Edward Hawkins (born 1977) is a British climate scientist who is Professor of climate science at the University of Reading, principal research scientist at the National Centre for Atmospheric Science (NCAS), editor of Climate Lab Book blog and lead scientist for the Weather Rescue citizen science project. He is known for his data visualizations of climate change for the general public such as warming stripes and climate spirals.

==Education==
Hawkins was educated at the University of Nottingham where he was awarded a PhD in astrophysics in 2003 for research supervised by Steve Maddox that investigated galaxy clustering in large redshift surveys.

== Career and research ==
After his PhD, Hawkins served as a Natural Environment Research Council (NERC) advanced research fellow in the department of meteorology at the University of Reading from 2005 to 2013.

One of Hawkins' early warming stripes graphics shows global warming from 1850 (left side of graphic) to 2018 (right side of graphic).

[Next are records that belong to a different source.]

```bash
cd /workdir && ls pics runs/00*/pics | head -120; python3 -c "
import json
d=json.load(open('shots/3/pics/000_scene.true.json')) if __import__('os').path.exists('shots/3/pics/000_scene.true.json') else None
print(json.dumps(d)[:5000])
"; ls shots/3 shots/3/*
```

Being a "minimalist graphic stripped (of) unnecessary clutter", warming stripes portray observed global warming with blue stripes (cooler years) progressing to predominantly red stripes (warmer years).
Climate spiral shows global warming since 1850 as an ever-widening coloured spiral

As of 2025 Hawkins is a professor of climate science at the University of Reading, where he serves as academic lead for public engagement and is affiliated with the National Centre for Atmospheric Science (NCAS). He is a lead for Weather Rescue and Rainfall Rescue, citizen science projects in which volunteers transcribe data from historical meteorological and rainfall records for digital analysis.

Hawkins was a contributing author for the IPCC Fifth Assessment Report (2014) and was a lead author for the IPCC Sixth Assessment Report in 2021.

On 9 May 2016, Hawkins published his climate spiral data visualization graphic, which was widely reported as having gone viral. The climate spiral was widely praised, Jason Samenow writing in The Washington Post that the spiral graph was "the most compelling global warming visualization ever made".

On 22 May 2018, Hawkins published his warming stripes data visualization graphic, which has been used by meteorologists in Climate Central's annual #MetsUnite campaign to raise public awareness of global warming during broadcasts on the summer solstice. Similarly, on 17 June 2019, Hawkins launched the #ShowYourStripes initiative—in which the public could freely download and share graphics customized to specific countries or localities—which was supported by the World Meteorological Organization, Climate Central, and Climate Without Borders. The graphic became displayed in numerous public spaces such as Times Square and White Cliffs of Dover, in a US House committee logo, and in a MoMA art museum exhibit.

==Honours and awards==

Hawkins' climate spiral design was on the shortlist for the Kantar Information is Beautiful Awards 2016, the design having been featured in the opening ceremony of the August 2016 Summer Olympics in Rio de Janeiro.

Hawkins was awarded the Royal Meteorological Society's Climate Science Communication Prize in 2017.

In 2018, Hawkins was awarded the Kavli Medal by the Royal Society "for significant contributions to understanding and quantifying natural climate variability and long-term climate change, and for actively communicating climate science and its various implications with broad audiences".

In July 2019, Hawkins was included in the Climate Home News list of ten climate influencers.

Hawkins was appointed Member of the Order of the British Empire (MBE) in the 2020 New Year Honours "For services to Climate Science and to Science Communication".

In June 2021, Hawkins was named in The Sunday Times "Green Power List" which profiled twenty environmentalists in the UK who are "minds engaging with the world's biggest problem".

In May 2024, Hawkins received the Royal Geographical Society's Geographical Engagement Award for his work in developing warming stripes.

In 2025, he was made an honorary fellow of Trinity College Dublin.

===Selected publications===
According to Google Scholar his most highly cited publications include:
- The Potential to Narrow Uncertainty in Regional Climate Predictions
- The 2dF Galaxy Redshift Survey: correlation functions, peculiar velocities and the matter density of the Universe
- Decadal Prediction: Can It Be Skillful?